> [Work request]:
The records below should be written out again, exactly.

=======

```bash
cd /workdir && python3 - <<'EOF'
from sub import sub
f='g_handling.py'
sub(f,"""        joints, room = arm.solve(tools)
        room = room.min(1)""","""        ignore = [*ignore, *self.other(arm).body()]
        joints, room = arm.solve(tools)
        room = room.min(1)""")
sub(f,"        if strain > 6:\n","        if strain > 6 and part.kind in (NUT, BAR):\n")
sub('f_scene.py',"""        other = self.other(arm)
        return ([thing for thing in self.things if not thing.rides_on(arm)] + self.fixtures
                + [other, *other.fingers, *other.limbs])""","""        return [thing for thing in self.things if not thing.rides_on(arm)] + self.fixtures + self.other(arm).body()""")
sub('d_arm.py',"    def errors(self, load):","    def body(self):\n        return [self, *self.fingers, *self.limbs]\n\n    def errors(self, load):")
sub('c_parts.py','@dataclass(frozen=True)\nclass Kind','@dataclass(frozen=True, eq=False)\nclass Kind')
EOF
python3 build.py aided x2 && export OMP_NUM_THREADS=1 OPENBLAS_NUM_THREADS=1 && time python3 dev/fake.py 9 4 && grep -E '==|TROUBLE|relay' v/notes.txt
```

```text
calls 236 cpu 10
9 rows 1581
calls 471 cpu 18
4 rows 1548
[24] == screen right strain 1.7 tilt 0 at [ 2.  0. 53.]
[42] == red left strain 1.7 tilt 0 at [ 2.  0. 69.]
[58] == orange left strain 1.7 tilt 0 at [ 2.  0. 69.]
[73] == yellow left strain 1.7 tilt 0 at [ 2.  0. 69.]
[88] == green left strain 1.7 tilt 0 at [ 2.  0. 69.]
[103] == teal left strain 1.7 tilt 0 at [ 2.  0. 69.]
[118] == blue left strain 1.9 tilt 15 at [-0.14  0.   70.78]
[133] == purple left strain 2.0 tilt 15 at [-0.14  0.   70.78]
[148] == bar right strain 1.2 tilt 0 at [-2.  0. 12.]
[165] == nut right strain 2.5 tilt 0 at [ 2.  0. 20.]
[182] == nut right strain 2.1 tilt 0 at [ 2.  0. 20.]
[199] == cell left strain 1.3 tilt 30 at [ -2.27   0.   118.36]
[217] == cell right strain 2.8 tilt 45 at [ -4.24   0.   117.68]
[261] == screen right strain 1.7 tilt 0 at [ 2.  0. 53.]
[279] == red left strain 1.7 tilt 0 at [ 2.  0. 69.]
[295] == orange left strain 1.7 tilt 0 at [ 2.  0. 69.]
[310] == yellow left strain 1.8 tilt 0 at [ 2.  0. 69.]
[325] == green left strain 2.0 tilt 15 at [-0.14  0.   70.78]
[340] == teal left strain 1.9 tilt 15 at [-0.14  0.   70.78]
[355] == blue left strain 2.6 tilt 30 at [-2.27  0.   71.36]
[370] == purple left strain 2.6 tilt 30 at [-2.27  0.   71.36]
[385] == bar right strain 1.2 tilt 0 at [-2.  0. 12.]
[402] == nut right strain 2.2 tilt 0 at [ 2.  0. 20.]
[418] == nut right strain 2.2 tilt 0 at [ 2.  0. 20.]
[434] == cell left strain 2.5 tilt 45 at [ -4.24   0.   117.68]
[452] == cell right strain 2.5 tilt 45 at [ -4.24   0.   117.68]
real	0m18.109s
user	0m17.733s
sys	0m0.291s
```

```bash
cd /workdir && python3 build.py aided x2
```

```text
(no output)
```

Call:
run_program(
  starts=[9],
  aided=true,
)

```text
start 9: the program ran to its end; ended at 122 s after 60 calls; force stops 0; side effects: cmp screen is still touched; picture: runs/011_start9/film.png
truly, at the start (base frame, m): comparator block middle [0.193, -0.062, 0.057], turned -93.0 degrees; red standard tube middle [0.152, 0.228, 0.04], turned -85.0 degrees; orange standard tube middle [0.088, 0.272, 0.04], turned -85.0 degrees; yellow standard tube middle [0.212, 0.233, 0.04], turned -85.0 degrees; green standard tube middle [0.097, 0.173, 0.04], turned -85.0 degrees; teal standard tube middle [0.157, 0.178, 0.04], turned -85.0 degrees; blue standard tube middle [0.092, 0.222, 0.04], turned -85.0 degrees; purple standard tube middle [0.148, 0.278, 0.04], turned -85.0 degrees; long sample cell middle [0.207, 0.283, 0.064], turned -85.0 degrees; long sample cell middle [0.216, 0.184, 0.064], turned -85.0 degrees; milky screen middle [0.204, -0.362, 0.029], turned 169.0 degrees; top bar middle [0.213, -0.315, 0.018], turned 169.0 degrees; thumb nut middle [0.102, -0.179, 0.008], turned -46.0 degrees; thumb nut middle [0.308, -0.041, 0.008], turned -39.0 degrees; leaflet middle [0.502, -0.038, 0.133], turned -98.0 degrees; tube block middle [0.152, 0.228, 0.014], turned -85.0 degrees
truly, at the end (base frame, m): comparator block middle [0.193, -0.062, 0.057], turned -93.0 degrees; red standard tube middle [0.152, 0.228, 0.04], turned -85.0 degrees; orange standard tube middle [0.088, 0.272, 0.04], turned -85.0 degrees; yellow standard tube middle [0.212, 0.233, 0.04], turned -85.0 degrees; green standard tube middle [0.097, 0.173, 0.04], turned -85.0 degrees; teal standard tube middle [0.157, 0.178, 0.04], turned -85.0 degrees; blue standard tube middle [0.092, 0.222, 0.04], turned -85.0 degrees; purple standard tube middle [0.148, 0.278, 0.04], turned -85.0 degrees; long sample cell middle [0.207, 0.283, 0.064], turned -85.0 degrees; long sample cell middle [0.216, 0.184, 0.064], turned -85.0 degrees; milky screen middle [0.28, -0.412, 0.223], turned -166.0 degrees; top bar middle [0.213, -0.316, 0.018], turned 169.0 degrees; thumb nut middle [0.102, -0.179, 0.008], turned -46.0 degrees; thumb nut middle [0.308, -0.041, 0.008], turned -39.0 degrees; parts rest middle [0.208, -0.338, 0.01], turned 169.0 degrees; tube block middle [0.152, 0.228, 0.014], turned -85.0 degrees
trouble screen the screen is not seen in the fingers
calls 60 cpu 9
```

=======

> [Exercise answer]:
```bash
cd /workdir && python3 - <<'EOF'
from sub import sub
f='g_handling.py'
sub(f,"""        joints, room = arm.solve(tools)
        room = room.min(1)""","""        ignore = [*ignore, *self.other(arm).body()]
        joints, room = arm.solve(tools)
        room = room.min(1)""")
sub(f,"        if strain > 6:\n","        if strain > 6 and part.kind in (NUT, BAR):\n")
sub('f_scene.py',"""        other = self.other(arm)
        return ([thing for thing in self.things if not thing.rides_on(arm)] + self.fixtures
                + [other, *other.fingers, *other.limbs])""","""        return [thing for thing in self.things if not thing.rides_on(arm)] + self.fixtures + self.other(arm).body()""")
sub('d_arm.py',"    def errors(self, load):","    def body(self):\n        return [self, *self.fingers, *self.limbs]\n\n    def errors(self, load):")
sub('c_parts.py','@dataclass(frozen=True)\nclass Kind','@dataclass(frozen=True, eq=False)\nclass Kind')
EOF
python3 build.py aided x2 && export OMP_NUM_THREADS=1 OPENBLAS_NUM_THREADS=1 && time python3 dev/fake.py 9 4 && grep -E '==|TROUBLE|relay' v/notes.txt
```

```text
calls 236 cpu 10
9 rows 1581
calls 471 cpu 18
4 rows 1548
[24] == screen right strain 1.7 tilt 0 at [ 2.  0. 53.]
[42] == red left strain 1.7 tilt 0 at [ 2.  0. 69.]
[58] == orange left strain 1.7 tilt 0 at [ 2.  0. 69.]
[73] == yellow left strain 1.7 tilt 0 at [ 2.  0. 69.]
[88] == green left strain 1.7 tilt 0 at [ 2.  0. 69.]
[103] == teal left strain 1.7 tilt 0 at [ 2.  0. 69.]
[118] == blue left strain 1.9 tilt 15 at [-0.14  0.   70.78]
[133] == purple left strain 2.0 tilt 15 at [-0.14  0.   70.78]
[148] == bar right strain 1.2 tilt 0 at [-2.  0. 12.]
[165] == nut right strain 2.5 tilt 0 at [ 2.  0. 20.]
[182] == nut right strain 2.1 tilt 0 at [ 2.  0. 20.]
[199] == cell left strain 1.3 tilt 30 at [ -2.27   0.   118.36]
[217] == cell right strain 2.8 tilt 45 at [ -4.24   0.   117.68]
[261] == screen right strain 1.7 tilt 0 at [ 2.  0. 53.]
[279] == red left strain 1.7 tilt 0 at [ 2.  0. 69.]
[295] == orange left strain 1.7 tilt 0 at [ 2.  0. 69.]
[310] == yellow left strain 1.8 tilt 0 at [ 2.  0. 69.]
[325] == green left strain 2.0 tilt 15 at [-0.14  0.   70.78]
[340] == teal left strain 1.9 tilt 15 at [-0.14  0.   70.78]
[355] == blue left strain 2.6 tilt 30 at [-2.27  0.   71.36]
[370] == purple left strain 2.6 tilt 30 at [-2.27  0.   71.36]
[385] == bar right strain 1.2 tilt 0 at [-2.  0. 12.]
[402] == nut right strain 2.2 tilt 0 at [ 2.  0. 20.]
[418] == nut right strain 2.2 tilt 0 at [ 2.  0. 20.]
[434] == cell left strain 2.5 tilt 45 at [ -4.24   0.   117.68]
[452] == cell right strain 2.5 tilt 45 at [ -4.24   0.   117.68]
real	0m18.109s
user	0m17.733s
sys	0m0.291s
```

```bash
cd /workdir && python3 build.py aided x2
```

```text
(no output)
```

Call:
run_program(
  starts=[9],
  aided=true,
)

```text
start 9: the program ran to its end; ended at 122 s after 60 calls; force stops 0; side effects: cmp screen is still touched; picture: runs/011_start9/film.png
truly, at the start (base frame, m): comparator block middle [0.193, -0.062, 0.057], turned -93.0 degrees; red standard tube middle [0.152, 0.228, 0.04], turned -85.0 degrees; orange standard tube middle [0.088, 0.272, 0.04], turned -85.0 degrees; yellow standard tube middle [0.212, 0.233, 0.04], turned -85.0 degrees; green standard tube middle [0.097, 0.173, 0.04], turned -85.0 degrees; teal standard tube middle [0.157, 0.178, 0.04], turned -85.0 degrees; blue standard tube middle [0.092, 0.222, 0.04], turned -85.0 degrees; purple standard tube middle [0.148, 0.278, 0.04], turned -85.0 degrees; long sample cell middle [0.207, 0.283, 0.064], turned -85.0 degrees; long sample cell middle [0.216, 0.184, 0.064], turned -85.0 degrees; milky screen middle [0.204, -0.362, 0.029], turned 169.0 degrees; top bar middle [0.213, -0.315, 0.018], turned 169.0 degrees; thumb nut middle [0.102, -0.179, 0.008], turned -46.0 degrees; thumb nut middle [0.308, -0.041, 0.008], turned -39.0 degrees; leaflet middle [0.502, -0.038, 0.133], turned -98.0 degrees; tube block middle [0.152, 0.228, 0.014], turned -85.0 degrees
truly, at the end (base frame, m): comparator block middle [0.193, -0.062, 0.057], turned -93.0 degrees; red standard tube middle [0.152, 0.228, 0.04], turned -85.0 degrees; orange standard tube middle [0.088, 0.272, 0.04], turned -85.0 degrees; yellow standard tube middle [0.212, 0.233, 0.04], turned -85.0 degrees; green standard tube middle [0.097, 0.173, 0.04], turned -85.0 degrees; teal standard tube middle [0.157, 0.178, 0.04], turned -85.0 degrees; blue standard tube middle [0.092, 0.222, 0.04], turned -85.0 degrees; purple standard tube middle [0.148, 0.278, 0.04], turned -85.0 degrees; long sample cell middle [0.207, 0.283, 0.064], turned -85.0 degrees; long sample cell middle [0.216, 0.184, 0.064], turned -85.0 degrees; milky screen middle [0.28, -0.412, 0.223], turned -166.0 degrees; top bar middle [0.213, -0.316, 0.018], turned 169.0 degrees; thumb nut middle [0.102, -0.179, 0.008], turned -46.0 degrees; thumb nut middle [0.308, -0.041, 0.008], turned -39.0 degrees; parts rest middle [0.208, -0.338, 0.01], turned 169.0 degrees; tube block middle [0.152, 0.228, 0.014], turned -85.0 degrees
trouble screen the screen is not seen in the fingers
calls 60 cpu 9
```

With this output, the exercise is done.